Since this is a corner case of syntax, I am asking here before opening an issue.
Keyword args are allowed for getindex
since #25631 was fixed. But including an explicit ;
causes problems:
julia> VERSION
v"1.1.0-DEV.785"
julia> struct Foo end
julia> f = Foo()
Foo()
julia> Base.getindex(::Foo, args...; kwargs...) = (args, kwargs)
julia> f[1, bar = 4]
((1,), Base.Iterators.Pairs(:bar=>4))
julia> f[bar = 4]
((), Base.Iterators.Pairs(:bar=>4))
julia> f[1; bar = 4]
ERROR: syntax: misplaced assignment statement in "f[1; bar = 4]"
julia> f[; bar = 4]
ERROR: syntax: unexpected ";"
Is this a bug?
y4lu
December 3, 2018, 2:51pm
2
Could be ambiguous with the [1; 2]
syntax.
f[(1; b=2)]
>((2,), Base.Iterators.Pairs{Union{}, Union{}, Tuple{}, NamedTuple{(), Tuple{}}}())
1 Like
Unfortunately, yes.

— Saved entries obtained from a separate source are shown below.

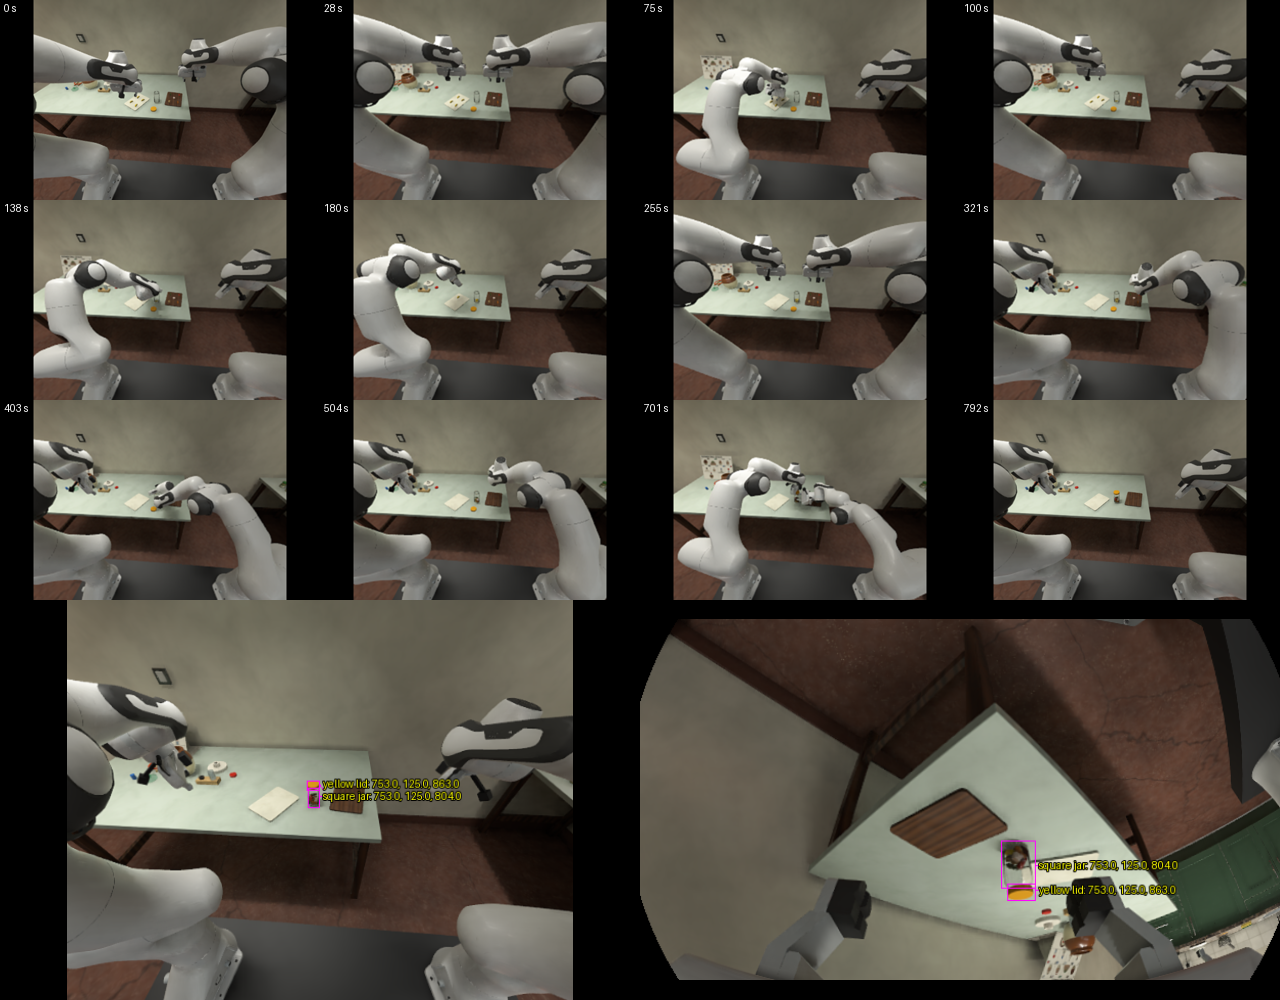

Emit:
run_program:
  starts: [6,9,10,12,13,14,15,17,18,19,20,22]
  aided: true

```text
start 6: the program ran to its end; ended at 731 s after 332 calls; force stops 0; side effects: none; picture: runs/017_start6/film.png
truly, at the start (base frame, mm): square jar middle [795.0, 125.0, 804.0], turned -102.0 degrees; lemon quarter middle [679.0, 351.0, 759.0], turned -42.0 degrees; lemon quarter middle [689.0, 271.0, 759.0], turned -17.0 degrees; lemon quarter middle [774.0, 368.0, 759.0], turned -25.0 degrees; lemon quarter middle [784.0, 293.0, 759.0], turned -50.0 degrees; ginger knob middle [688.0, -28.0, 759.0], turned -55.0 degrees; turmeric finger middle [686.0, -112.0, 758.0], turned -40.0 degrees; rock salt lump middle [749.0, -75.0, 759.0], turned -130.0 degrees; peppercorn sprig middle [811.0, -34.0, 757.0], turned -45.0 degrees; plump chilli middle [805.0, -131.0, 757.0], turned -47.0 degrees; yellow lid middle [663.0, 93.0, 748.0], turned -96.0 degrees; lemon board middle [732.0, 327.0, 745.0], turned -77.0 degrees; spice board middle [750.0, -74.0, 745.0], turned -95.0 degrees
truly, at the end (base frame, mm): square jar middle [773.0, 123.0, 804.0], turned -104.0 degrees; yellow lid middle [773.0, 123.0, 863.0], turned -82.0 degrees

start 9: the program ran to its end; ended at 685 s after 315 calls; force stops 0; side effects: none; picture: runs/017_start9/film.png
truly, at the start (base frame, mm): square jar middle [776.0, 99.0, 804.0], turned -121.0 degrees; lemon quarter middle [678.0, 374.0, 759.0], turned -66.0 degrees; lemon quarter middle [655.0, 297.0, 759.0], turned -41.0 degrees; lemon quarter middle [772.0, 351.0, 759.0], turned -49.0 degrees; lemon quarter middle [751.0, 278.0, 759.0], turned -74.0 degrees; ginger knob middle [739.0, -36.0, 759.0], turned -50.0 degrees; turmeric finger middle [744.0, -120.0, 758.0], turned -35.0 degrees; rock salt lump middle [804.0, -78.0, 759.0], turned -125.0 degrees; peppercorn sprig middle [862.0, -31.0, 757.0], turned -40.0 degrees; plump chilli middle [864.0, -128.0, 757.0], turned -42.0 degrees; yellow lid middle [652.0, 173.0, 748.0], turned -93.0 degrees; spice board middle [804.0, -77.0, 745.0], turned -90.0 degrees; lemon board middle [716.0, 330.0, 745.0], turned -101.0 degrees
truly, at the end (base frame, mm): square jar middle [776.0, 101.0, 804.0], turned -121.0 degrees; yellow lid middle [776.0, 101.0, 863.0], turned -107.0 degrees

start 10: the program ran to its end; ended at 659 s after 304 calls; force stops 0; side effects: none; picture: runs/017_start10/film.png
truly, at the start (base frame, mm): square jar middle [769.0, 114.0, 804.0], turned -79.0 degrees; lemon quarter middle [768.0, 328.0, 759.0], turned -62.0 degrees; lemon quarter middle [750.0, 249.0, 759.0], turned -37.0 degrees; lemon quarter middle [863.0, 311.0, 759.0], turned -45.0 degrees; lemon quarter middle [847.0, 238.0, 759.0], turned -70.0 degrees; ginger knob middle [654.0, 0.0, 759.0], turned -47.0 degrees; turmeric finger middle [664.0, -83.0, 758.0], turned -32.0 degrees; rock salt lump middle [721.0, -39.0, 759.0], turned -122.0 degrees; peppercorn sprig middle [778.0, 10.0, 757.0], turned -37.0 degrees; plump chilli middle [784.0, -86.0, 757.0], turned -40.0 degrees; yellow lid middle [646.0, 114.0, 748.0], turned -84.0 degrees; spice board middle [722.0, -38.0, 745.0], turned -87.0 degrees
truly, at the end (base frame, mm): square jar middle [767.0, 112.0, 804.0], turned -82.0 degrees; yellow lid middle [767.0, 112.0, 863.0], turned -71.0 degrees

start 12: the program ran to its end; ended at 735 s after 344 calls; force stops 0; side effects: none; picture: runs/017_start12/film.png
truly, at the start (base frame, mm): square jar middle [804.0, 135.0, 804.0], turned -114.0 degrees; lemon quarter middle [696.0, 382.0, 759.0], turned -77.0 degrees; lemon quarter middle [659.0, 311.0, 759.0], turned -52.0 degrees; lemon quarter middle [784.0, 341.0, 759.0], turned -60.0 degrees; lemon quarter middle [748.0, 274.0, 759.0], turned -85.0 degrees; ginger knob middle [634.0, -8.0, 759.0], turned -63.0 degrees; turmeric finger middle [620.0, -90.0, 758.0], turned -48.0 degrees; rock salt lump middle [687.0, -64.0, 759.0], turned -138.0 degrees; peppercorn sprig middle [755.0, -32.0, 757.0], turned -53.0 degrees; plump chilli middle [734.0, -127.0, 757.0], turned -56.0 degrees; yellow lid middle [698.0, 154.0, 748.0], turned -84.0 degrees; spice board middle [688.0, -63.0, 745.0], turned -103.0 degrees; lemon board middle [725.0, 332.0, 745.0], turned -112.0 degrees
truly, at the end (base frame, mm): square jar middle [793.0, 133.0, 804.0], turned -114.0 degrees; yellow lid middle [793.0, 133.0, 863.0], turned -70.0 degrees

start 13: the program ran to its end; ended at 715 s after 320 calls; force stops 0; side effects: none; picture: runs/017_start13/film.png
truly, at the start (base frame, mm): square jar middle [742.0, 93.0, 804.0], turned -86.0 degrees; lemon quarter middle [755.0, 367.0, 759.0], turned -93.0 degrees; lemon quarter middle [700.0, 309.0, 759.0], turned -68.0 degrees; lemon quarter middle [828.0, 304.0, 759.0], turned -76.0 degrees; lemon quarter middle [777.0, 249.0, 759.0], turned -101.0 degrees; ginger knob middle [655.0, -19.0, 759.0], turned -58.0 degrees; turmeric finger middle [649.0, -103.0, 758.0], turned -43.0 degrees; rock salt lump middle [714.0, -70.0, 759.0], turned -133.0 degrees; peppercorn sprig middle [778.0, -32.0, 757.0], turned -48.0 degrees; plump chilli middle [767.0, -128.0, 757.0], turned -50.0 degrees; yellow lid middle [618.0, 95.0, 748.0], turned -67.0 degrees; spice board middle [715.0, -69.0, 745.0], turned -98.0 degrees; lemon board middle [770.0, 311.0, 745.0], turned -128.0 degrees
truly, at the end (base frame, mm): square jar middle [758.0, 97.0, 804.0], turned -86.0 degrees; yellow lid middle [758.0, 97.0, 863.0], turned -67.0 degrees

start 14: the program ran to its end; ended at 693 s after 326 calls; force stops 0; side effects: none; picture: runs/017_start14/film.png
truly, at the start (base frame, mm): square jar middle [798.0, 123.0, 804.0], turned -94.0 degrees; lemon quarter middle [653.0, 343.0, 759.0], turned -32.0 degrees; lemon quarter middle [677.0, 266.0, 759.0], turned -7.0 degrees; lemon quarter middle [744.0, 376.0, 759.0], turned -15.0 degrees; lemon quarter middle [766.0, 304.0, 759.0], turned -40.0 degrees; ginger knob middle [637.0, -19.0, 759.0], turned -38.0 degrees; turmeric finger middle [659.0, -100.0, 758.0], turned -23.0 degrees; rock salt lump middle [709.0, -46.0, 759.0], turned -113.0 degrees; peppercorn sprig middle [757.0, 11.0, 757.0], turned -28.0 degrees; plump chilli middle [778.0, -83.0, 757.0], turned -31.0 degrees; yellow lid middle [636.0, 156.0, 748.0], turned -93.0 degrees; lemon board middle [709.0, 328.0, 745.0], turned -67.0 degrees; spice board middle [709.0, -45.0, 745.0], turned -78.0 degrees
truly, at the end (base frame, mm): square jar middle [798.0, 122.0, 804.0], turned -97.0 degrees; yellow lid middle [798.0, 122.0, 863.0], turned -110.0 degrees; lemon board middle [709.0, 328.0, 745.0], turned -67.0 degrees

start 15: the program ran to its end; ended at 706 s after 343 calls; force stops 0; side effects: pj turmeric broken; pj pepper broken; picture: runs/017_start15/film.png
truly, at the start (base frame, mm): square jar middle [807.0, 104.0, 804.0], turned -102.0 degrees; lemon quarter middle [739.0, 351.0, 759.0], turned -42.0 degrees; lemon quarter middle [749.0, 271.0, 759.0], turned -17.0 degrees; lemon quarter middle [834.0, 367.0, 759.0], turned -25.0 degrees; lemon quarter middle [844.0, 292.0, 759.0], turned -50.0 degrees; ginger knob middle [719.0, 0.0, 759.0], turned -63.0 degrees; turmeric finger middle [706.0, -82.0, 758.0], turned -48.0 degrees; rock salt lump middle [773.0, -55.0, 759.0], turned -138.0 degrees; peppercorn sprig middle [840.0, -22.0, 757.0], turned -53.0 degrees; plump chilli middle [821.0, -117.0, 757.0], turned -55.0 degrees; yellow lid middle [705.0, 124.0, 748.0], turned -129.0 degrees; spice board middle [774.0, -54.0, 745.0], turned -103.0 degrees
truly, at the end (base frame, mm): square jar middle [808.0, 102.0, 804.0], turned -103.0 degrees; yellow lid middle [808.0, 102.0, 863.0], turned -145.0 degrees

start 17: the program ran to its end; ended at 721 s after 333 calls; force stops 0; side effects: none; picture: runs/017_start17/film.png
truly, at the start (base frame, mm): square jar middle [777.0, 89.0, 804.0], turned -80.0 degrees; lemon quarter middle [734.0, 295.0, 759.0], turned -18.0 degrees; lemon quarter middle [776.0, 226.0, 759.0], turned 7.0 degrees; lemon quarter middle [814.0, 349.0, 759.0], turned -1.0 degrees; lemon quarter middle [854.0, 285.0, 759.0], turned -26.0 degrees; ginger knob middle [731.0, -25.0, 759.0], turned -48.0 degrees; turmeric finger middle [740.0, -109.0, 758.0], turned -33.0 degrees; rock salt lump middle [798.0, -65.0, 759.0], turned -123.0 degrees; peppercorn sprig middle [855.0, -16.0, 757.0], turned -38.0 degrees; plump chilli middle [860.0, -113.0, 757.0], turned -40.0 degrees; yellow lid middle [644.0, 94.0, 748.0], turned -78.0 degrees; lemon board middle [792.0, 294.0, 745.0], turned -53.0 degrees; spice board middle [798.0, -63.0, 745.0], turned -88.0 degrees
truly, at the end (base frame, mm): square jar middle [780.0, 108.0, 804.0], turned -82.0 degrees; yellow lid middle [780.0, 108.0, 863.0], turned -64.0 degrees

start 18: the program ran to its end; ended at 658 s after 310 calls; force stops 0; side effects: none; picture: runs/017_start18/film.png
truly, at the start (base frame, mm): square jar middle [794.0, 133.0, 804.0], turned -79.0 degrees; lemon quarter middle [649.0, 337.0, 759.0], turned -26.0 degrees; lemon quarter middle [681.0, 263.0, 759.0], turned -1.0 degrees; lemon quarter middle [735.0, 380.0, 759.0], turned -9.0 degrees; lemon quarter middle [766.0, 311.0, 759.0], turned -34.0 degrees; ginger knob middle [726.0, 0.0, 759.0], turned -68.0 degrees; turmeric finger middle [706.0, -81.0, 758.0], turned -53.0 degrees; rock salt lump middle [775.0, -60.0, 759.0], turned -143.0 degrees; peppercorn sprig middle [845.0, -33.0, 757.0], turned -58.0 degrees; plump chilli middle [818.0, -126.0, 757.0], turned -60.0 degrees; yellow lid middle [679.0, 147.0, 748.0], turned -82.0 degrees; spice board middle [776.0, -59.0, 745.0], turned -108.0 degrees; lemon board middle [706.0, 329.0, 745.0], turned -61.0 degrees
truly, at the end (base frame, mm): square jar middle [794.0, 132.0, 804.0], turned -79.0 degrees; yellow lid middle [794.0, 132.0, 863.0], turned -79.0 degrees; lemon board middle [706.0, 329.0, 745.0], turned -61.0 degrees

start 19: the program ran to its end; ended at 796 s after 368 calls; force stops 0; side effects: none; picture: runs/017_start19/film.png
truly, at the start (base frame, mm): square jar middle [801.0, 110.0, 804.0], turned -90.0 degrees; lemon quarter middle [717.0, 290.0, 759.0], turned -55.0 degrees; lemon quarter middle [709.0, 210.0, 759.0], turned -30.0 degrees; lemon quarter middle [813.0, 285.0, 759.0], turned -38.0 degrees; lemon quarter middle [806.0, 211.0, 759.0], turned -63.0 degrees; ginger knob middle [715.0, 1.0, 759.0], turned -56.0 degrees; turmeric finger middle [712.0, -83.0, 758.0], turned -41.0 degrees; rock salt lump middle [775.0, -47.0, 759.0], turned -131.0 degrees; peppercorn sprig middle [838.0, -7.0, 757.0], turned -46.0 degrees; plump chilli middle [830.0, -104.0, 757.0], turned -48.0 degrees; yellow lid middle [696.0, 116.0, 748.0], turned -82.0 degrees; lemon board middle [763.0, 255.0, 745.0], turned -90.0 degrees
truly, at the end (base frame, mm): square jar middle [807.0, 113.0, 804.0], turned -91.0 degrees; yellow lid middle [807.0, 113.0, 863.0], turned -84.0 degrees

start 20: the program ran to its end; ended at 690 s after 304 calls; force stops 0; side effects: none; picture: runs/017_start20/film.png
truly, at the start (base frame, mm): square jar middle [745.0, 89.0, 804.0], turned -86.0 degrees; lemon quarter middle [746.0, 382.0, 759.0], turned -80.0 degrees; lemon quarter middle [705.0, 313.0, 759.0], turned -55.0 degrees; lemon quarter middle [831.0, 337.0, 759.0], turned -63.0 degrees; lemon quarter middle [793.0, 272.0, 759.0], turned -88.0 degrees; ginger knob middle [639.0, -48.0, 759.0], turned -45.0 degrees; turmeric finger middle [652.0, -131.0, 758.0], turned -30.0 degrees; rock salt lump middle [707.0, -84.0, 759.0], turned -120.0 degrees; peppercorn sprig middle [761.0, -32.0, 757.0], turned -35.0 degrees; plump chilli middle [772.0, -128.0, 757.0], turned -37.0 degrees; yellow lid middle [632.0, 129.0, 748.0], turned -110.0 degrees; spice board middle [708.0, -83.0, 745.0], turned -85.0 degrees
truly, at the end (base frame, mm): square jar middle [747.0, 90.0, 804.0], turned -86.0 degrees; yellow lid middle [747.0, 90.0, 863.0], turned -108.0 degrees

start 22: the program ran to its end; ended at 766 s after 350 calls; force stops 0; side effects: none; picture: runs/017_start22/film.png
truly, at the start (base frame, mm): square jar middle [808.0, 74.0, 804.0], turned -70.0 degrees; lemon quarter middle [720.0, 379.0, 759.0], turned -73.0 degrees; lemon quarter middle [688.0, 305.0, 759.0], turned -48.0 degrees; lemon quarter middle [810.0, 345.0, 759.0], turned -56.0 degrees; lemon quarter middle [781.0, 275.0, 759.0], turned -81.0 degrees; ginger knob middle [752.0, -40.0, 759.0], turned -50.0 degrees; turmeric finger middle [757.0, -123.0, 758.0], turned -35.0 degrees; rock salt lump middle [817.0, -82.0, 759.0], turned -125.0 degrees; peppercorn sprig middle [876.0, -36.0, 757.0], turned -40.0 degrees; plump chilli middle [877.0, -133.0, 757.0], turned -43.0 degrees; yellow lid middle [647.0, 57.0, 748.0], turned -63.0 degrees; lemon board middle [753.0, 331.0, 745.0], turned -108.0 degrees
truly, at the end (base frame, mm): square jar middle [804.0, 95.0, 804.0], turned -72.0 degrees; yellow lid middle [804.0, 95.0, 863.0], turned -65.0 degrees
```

But the ()
workaround you suggested is fine, thanks!
It doesn’t. It’s simply 2
.
2 Likes
y4lu
December 4, 2018, 12:26am
5
I thought the kwargs result was a bit odd, but if you can make use of it… =) just watch it isn’t changed / fixed
It’s dropping the one because it looks like nested code
You might also be able to add a method to Base.typed_vcat(::Foo)
f[1;2;3]
> no method matching typed_vcat(::Foo, ::Int, ::Int, ::Int)
Base.typed_vcat(x::Foo, args, kwargs...) = getindex(x, args, nt = kwargs)
f[1; (c=2, d=3)]
> ((1,), Base.Iterators.Pairs(:nt => ((c=2, d=3),) ))
Thanks, I overlooked this.
In any case, I can make the desired syntax work for my use case, which is
table[(:select, :these, :columns)]
table[drop = (:those, :columns)]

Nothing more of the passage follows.